More and more medical and dental students are looking to make their money go further, including working while studying.
Dr Richard Chater is a current F1 with a passion for all things personal finance. He has also held down many additional employment opportunities while studying and, more recently, working.
Below he’ll talk you through the framework he uses when thinking about a new income stream to help you decide whether it’s the right decision for you.
Are you looking for additional employment opportunities?
As a medical professional, you may have pursued a number of additional employment opportunities to help you through your studies. But even if you didn’t, you probably volunteered, took part in societies or participated in activities to build your CV.
Spoiler alert – one of the conclusions of this article is that the ‘CV building’ stuff you enjoy can usually be turned into something you earn money from.
It’s also good to diversify your income and passions.
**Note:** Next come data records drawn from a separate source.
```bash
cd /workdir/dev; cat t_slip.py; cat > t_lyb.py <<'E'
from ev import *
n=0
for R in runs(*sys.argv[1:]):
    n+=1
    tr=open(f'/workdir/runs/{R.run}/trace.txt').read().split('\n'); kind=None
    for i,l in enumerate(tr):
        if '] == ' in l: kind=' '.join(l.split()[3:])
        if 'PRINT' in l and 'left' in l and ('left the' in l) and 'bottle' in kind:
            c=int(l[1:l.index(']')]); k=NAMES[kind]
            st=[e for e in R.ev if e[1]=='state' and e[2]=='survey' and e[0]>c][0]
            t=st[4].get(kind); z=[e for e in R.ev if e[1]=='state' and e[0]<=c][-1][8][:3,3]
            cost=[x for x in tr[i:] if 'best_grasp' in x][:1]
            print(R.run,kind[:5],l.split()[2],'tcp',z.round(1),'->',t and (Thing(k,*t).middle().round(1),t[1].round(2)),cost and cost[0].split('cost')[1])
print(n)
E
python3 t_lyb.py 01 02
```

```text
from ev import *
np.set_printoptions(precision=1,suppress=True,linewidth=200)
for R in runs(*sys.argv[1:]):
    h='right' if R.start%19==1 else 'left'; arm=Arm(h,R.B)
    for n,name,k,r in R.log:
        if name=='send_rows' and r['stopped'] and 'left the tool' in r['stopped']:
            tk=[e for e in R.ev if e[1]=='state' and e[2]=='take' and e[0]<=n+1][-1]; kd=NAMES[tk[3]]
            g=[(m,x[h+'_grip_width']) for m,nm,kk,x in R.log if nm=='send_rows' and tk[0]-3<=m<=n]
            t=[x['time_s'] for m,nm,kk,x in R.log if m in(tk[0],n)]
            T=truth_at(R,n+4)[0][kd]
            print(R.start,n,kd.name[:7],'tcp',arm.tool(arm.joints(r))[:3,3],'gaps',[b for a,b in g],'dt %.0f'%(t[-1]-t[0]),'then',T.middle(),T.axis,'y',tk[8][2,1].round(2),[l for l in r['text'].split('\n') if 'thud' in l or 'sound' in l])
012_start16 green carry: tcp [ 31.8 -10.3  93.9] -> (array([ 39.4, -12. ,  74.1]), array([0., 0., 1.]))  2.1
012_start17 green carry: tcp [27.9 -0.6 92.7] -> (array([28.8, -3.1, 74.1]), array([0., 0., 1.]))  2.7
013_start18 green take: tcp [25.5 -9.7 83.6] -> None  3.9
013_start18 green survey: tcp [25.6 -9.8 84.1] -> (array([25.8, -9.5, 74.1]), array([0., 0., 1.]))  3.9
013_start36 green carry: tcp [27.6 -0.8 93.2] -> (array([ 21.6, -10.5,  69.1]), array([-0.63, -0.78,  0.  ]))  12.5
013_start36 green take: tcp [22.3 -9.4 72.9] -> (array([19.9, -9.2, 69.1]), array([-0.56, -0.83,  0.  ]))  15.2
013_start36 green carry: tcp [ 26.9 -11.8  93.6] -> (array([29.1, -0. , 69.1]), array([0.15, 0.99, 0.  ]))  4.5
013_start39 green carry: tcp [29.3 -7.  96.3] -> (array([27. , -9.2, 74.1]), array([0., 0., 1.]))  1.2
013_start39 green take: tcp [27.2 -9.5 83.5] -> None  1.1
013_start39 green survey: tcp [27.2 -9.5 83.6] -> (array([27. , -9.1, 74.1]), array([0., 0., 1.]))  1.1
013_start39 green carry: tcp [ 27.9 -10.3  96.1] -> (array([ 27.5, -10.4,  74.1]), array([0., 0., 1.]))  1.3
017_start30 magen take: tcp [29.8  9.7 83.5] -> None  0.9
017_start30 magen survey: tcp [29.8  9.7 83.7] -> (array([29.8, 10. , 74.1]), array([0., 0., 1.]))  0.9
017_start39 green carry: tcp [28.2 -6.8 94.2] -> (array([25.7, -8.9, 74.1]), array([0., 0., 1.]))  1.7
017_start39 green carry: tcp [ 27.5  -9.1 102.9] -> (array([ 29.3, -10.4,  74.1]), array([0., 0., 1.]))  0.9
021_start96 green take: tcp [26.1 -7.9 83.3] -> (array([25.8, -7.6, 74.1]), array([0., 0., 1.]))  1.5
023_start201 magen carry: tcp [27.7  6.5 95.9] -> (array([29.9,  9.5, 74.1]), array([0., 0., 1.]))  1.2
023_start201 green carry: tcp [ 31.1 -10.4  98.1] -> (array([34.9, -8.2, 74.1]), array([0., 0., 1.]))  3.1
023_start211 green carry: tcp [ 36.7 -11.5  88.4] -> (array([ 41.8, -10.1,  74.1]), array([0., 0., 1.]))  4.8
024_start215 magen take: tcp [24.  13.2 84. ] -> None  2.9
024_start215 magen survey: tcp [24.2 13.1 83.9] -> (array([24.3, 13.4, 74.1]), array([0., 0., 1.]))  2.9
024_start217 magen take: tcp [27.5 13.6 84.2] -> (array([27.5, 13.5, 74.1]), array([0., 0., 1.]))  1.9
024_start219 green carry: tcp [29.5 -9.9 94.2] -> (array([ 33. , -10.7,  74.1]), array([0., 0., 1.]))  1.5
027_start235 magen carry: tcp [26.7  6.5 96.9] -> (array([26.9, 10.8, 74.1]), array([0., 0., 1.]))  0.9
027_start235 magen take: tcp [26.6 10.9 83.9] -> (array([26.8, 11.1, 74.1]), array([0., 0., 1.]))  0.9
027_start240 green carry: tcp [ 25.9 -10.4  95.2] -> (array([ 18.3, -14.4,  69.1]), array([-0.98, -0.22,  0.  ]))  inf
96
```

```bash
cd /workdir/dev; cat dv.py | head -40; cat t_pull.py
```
Admittedly work as a doctor is about as close to guaranteed employment as you can get, so we typically get less benefit from a safety net side hustle.
However, for me, there were benefits to exploring a different career path to find out if I enjoy it and whether the journey I’m on is the right one for me.
Whether it’s teaching, aesthetics or corporate work, working full time in a hospital rarely exposes you to the realities of working elsewhere.
Be your own boss
When you consider a side hustle, do you think about entrepreneurialism? Maybe setting up your own company so that you’re not carried by the whims of a rota coordinator?
Building a company gives you the power to create something bigger than yourself and ultimately detach your income from the hours you work.
In my opinion, the biggest boon of entrepreneurship as a side hustle is that you can create the job you want, as you want it to be. In medicine we get pigeon-holed back-to-back for most of our careers, moving from one pre-made set of jobs to the next. It’s also often the case that you only get a job that is bespoke to your passions when you’re a consultant.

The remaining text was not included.